Les inégalités cantonales dans l’ajustement des valeurs locatives

En Suisse, la valeur locative est un revenu fictif utilisé pour déterminer les impôts des propriétaires. Elle correspond au montant qu’un propriétaire pourrait théoriquement obtenir s’il louait son bien. Toutefois, cette valeur n’a pas suivi l’évolution des prix du marché, notamment dans de nombreux cantons suisses. En effet, selon les recherches de la RTS, dans la majorité des cantons de Suisse romande, seule la région de Vaud et Genève procèdent chaque année à l’ajustement de la valeur locative en fonction des prix du marché. En revanche, d’autres cantons n’ont pas révisé ces montants depuis plus de dix ans, ce qui entraîne une sous-estimation systématique des biens immobiliers.
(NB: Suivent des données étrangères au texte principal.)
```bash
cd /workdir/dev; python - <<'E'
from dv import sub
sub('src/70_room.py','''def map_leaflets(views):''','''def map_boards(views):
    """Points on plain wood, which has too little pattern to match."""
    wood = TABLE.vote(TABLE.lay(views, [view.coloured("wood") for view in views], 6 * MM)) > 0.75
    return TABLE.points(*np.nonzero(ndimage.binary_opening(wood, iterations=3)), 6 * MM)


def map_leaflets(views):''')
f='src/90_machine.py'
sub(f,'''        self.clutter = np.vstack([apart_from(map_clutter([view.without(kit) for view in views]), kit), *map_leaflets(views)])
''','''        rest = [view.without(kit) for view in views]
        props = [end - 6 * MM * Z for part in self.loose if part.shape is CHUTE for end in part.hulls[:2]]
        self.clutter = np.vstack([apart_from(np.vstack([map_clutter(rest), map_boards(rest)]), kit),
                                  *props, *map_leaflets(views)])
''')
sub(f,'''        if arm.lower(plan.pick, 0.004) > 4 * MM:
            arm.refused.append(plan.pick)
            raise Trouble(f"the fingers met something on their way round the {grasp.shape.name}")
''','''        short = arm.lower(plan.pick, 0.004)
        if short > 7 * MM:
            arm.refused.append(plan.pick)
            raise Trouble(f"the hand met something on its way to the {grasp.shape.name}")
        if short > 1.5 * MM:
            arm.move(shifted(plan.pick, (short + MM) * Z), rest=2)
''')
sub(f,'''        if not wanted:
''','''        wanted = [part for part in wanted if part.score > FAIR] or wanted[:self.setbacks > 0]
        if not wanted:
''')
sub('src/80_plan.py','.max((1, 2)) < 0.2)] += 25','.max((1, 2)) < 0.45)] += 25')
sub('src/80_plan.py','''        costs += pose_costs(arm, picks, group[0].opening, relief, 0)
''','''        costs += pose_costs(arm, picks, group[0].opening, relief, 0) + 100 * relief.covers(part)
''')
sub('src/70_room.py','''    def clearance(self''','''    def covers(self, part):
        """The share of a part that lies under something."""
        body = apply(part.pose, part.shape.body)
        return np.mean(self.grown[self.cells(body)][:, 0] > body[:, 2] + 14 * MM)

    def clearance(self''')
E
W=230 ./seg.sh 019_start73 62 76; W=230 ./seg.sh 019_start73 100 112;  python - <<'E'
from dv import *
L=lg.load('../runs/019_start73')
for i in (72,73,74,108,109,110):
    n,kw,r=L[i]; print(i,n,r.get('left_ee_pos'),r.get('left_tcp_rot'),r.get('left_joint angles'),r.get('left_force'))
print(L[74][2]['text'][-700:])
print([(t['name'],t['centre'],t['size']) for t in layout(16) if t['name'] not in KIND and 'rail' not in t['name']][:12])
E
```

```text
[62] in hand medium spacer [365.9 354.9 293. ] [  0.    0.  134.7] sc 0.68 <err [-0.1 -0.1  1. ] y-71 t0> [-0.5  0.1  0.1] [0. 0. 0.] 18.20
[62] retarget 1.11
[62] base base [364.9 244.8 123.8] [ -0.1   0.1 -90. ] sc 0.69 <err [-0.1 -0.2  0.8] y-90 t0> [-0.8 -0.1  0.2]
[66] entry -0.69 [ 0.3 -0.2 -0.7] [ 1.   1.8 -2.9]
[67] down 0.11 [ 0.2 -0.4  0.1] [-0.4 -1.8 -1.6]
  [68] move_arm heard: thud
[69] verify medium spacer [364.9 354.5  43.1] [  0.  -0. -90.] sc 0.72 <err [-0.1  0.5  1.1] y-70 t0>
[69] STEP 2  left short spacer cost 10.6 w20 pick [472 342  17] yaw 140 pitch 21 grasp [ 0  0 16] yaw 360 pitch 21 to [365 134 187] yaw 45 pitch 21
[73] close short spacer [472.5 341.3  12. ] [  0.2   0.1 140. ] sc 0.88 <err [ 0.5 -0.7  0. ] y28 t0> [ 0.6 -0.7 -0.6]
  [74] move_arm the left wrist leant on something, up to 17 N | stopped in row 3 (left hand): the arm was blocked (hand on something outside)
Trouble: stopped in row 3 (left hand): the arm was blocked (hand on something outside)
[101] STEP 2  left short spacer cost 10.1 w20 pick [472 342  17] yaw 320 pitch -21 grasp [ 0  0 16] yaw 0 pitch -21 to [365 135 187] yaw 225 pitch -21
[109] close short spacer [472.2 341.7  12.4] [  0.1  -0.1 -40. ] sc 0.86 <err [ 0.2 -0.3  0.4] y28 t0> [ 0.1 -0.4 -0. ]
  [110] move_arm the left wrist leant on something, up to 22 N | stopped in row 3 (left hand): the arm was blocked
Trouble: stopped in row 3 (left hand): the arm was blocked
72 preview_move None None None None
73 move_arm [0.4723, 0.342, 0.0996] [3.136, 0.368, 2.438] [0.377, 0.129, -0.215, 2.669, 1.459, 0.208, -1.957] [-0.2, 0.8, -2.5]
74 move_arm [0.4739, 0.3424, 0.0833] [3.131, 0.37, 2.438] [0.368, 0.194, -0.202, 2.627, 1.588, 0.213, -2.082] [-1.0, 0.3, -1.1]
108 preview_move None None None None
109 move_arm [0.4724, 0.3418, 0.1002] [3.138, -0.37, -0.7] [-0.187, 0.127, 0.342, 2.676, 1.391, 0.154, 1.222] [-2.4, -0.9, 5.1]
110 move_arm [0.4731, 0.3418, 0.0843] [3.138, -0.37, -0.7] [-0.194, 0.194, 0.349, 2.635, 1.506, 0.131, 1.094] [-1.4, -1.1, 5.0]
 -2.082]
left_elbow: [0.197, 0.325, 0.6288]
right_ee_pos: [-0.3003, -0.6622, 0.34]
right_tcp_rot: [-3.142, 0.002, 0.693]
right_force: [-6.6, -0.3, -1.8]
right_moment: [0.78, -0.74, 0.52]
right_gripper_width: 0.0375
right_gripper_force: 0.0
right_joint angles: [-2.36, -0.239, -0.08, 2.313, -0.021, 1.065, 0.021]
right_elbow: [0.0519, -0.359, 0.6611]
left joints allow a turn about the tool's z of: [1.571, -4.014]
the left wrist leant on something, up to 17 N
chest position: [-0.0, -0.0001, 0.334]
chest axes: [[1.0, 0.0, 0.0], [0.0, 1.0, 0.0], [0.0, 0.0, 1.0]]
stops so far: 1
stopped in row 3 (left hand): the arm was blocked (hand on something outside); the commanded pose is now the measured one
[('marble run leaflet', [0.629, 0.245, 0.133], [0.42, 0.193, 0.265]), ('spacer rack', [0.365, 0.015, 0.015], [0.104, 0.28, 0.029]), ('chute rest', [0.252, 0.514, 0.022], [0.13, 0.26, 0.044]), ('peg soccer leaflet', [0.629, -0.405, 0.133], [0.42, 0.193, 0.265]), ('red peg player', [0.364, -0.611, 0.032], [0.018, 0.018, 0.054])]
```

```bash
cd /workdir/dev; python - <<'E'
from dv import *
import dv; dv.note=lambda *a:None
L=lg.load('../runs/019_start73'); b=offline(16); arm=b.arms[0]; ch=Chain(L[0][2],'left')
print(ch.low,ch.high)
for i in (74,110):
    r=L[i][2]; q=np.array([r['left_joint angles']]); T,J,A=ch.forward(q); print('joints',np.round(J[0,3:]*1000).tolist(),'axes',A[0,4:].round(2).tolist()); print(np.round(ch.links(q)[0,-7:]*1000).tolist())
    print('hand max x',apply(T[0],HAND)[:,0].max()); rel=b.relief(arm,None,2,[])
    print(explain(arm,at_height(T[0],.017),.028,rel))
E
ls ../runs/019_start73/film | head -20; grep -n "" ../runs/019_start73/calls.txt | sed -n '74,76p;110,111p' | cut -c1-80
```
Les conséquences sont évidentes : lorsque la valeur locative reste inchangée alors que les prix de l’immobilier augmentent de manière significative, les propriétaires continuent de payer moins d’impôts. Cela constitue une perte importante pour les collectivités publiques, qui ne perçoivent pas l’impôt foncier correspondant à la véritable valeur du marché immobilier. Le Tribunal fédéral exige que les valeurs locatives atteignent au moins 60% des prix du marché de la location, mais cet objectif n’est pas toujours respecté. Selon l’Office de la statistique, les prix des loyers ont augmenté en moyenne de 30% au cours des huit dernières années, créant ainsi un écart considérable entre la valeur locative et les prix réels.

Certains cantons, lorsqu’ils révisent ces valeurs, constatent des augmentations substantielles. Par exemple, Fribourg a vu une hausse de 30 % lors de sa révision, et dans les zones les plus prisées de Berne, les valeurs locatives ont même doublé. Cela a des conséquences directes sur les déclarations fiscales : des appartements qui étaient imposés à 10 000 francs ont vu leur valeur locative augmenter à 20 000 francs. De telles révisions permettent aux collectivités d’encaisser davantage de recettes fiscales, une source de financement pour les budgets cantonaux.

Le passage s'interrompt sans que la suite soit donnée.